On Detection, Data Association and Segmentation for Multi-Target Tracking.

In this work, we propose a tracker that differs from most existing multi-target trackers in two major ways. First, our tracker does not rely on a pre-trained object detector to get the initial object hypotheses. Second, our tracker's final output is the fine contours of the targets rather than traditional bounding boxes. Therefore, our tracker simultaneously solves three main problems: detection, data association and segmentation. This is especially important because the output of each of those three problems are highly correlated and the solution of one can greatly help improve the others. The proposed algorithm consists of two main components: structured learning and Lagrange dual decomposition. Our structured learning based tracker learns a model for each target and infers the best locations of all targets simultaneously in a video clip. The inference of our structured learning is achieved through a new Target Identity-aware Network Flow (TINF), where each node in the network encodes the probability of each target identity belonging to that node. The probabilities are obtained by training target specific models using a global structured learning technique. This is followed by proposed Lagrangian relaxation optimization to find the high quality solution to the network. This forms the first component of our tracker. The second component is Lagrange dual decomposition, which combines the structured learning tracker with a segmentation algorithm. For segmentation, multi-label Conditional Random Field (CRF) is applied to a superpixel based spatio-temporal graph in a segment of video, in order to assign background or target labels to every superpixel.
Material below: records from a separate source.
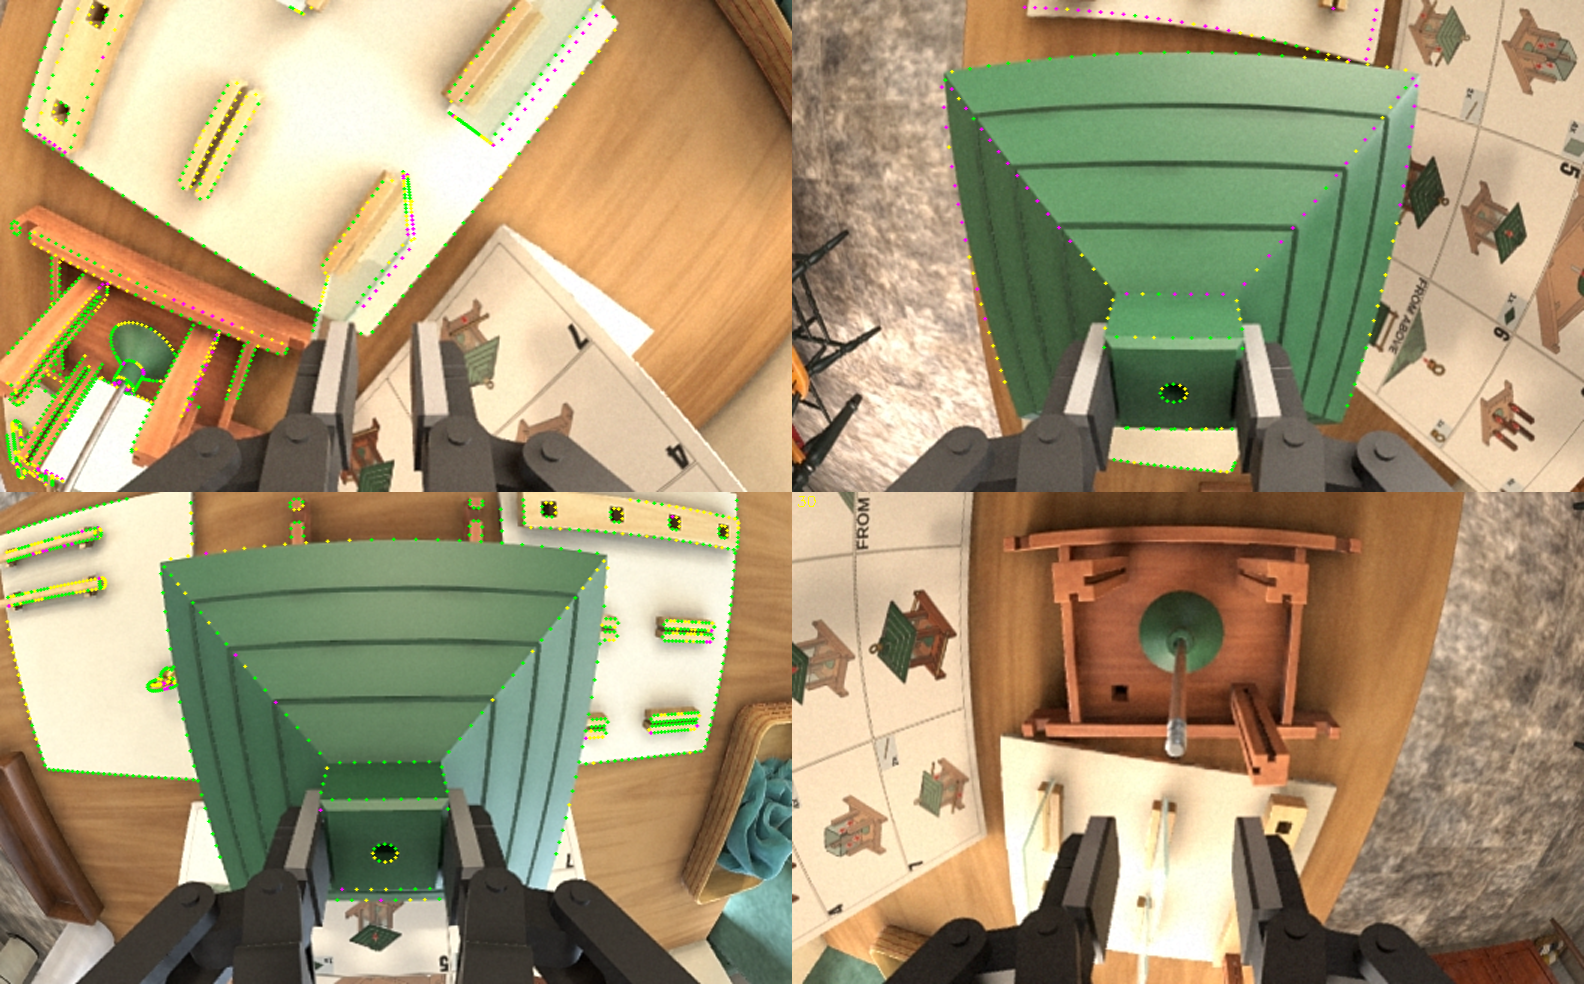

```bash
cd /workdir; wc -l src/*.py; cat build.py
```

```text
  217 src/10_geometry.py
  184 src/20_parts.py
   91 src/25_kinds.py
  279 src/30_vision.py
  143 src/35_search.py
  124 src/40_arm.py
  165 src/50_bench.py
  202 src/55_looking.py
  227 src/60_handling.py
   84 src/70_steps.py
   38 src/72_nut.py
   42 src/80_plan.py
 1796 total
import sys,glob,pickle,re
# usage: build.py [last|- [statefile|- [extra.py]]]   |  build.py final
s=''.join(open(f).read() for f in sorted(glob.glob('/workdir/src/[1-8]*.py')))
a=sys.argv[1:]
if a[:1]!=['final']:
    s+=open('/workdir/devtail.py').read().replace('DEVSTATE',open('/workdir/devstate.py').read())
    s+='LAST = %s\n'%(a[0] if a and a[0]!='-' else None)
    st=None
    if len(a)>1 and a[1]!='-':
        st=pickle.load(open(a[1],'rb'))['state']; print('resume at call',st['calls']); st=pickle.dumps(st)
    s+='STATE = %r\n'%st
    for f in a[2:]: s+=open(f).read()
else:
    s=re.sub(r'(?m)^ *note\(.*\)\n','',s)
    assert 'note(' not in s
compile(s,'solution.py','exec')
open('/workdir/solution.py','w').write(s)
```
We show how the multi-label CRF is combined with the structured learning tracker through our dual decomposition formulation. This leads to more accurate segmentation results and also helps better resolve typical difficulties in multiple target tracking, such as occlusion handling, ID-switch and track drifting. The experiments on diverse and challenging sequences show that our method achieves superior results compared to competitive approaches for detection, multiple target tracking as well as segmentation.